A searchable Knowledge Graph

True innovation takes place when ideas intersect with other ideas, issues, concepts, people and places in new ways and take advantage of machines’ novel abilities to provide us with context and make us more intelligent.

GNOSS integrates and unifies isolated and heterogeneous information from diverse systems together with information produced by platform users.

Semantic search

The GNOSS search engine is based on the use of Semantic Web standards (which capitalise on the enhanced expression and extensibility of the data contributed by these standards), meaning it can build powerful, flexible and evolving query systems for people. Our efforts are centred on providing the best possible knowledge discovery experience for our users by offering the best engine for searching contextualised, organised enriched resources that machines can query within a Knowledge Graph framework.

With GNOSS, query results become paths of discovery and learning. GNOSS saves time and increases organisational productivity. GNOSS is a cognitive software program that amplifies the human capacity to meaningfully explore, discover, find, interpret and connect information by applying the power of systems.
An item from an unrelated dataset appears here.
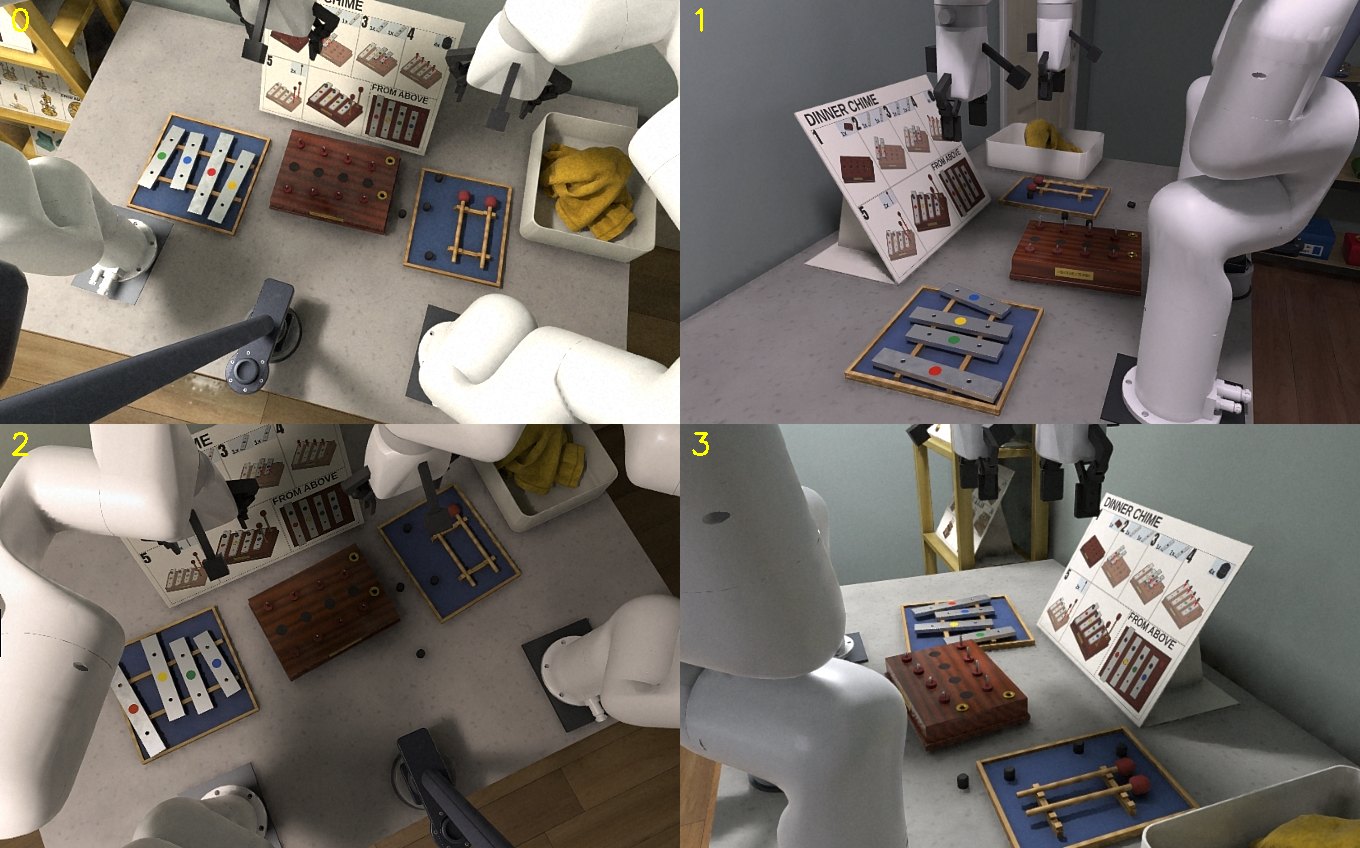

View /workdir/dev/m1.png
Semantic search -- Semantic search

Faceted search interfaces

Searchability is an important feature of Knowledge Graphs generated by GNOSS. Searchability means that a metasearch engine and specific faceted search engines can be configured to exploit the attributes of each entity represented in the graph: people, organisations, places, news, events, reports, multimedia resources, users, and more.
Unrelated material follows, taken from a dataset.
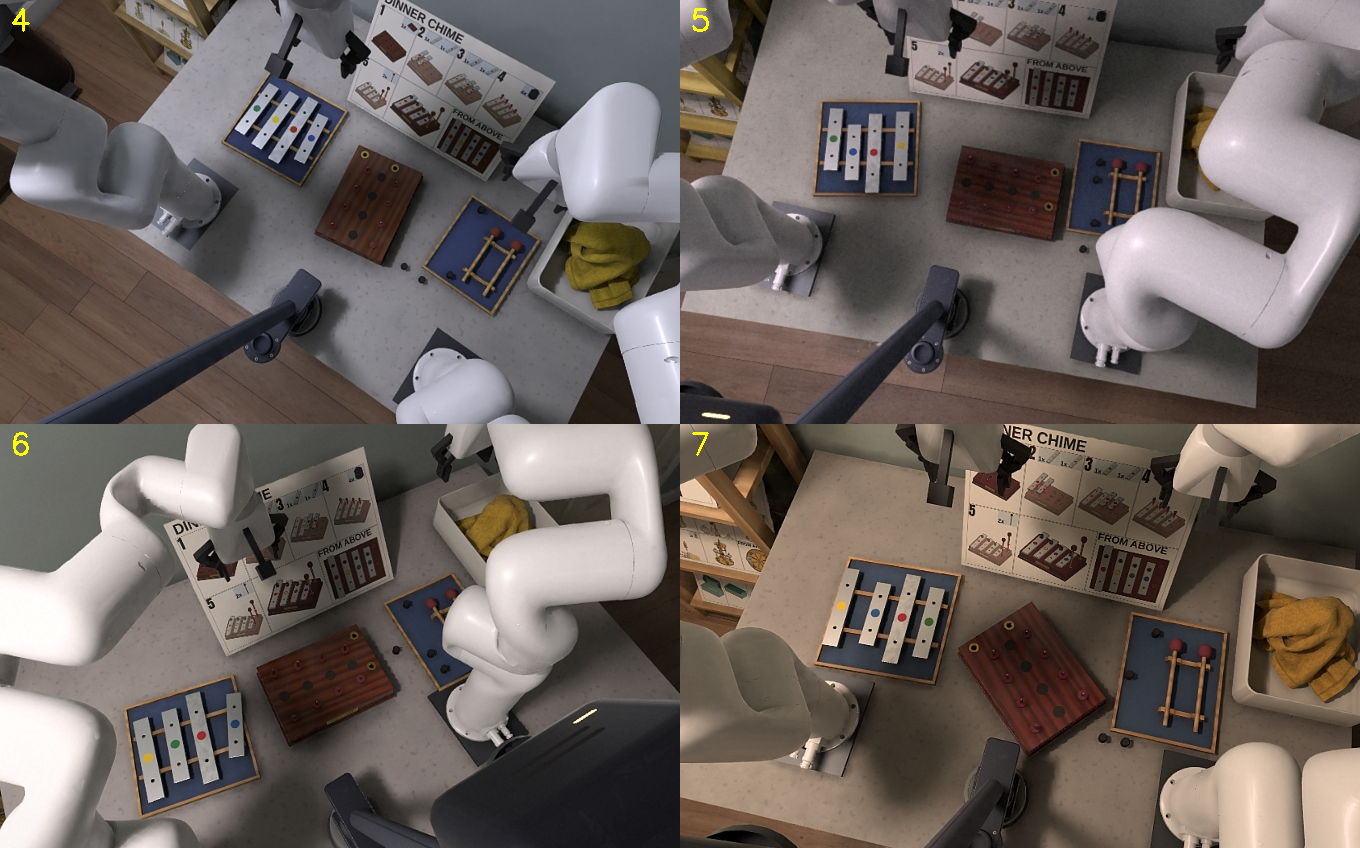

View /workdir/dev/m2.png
The faceted search engines generated by GNOSS avail of features including:

  • - Filters or faceted navigation based on the properties that specifically characterise the results displayed. (E.g. If the subject matter is artwork, these might include artist, period, style, school, technique, etc.).
  • - Refine your search; every possible filter or facet value is a refinement option, and they will always get results.
  • - Emulation of human reasoning and conveyance of control and responsibility for the search to humans.

This set of features makes the search engine a tool for training and learning all on its own

Faceted search interfaces -- Faceted search interfaces

Contexts and enriched information

One of the benefits of machines “understanding” content and digital resources is the ability to link data to each other and, by doing so, generate both meaningful contexts for information and information enriched with relevant contexts.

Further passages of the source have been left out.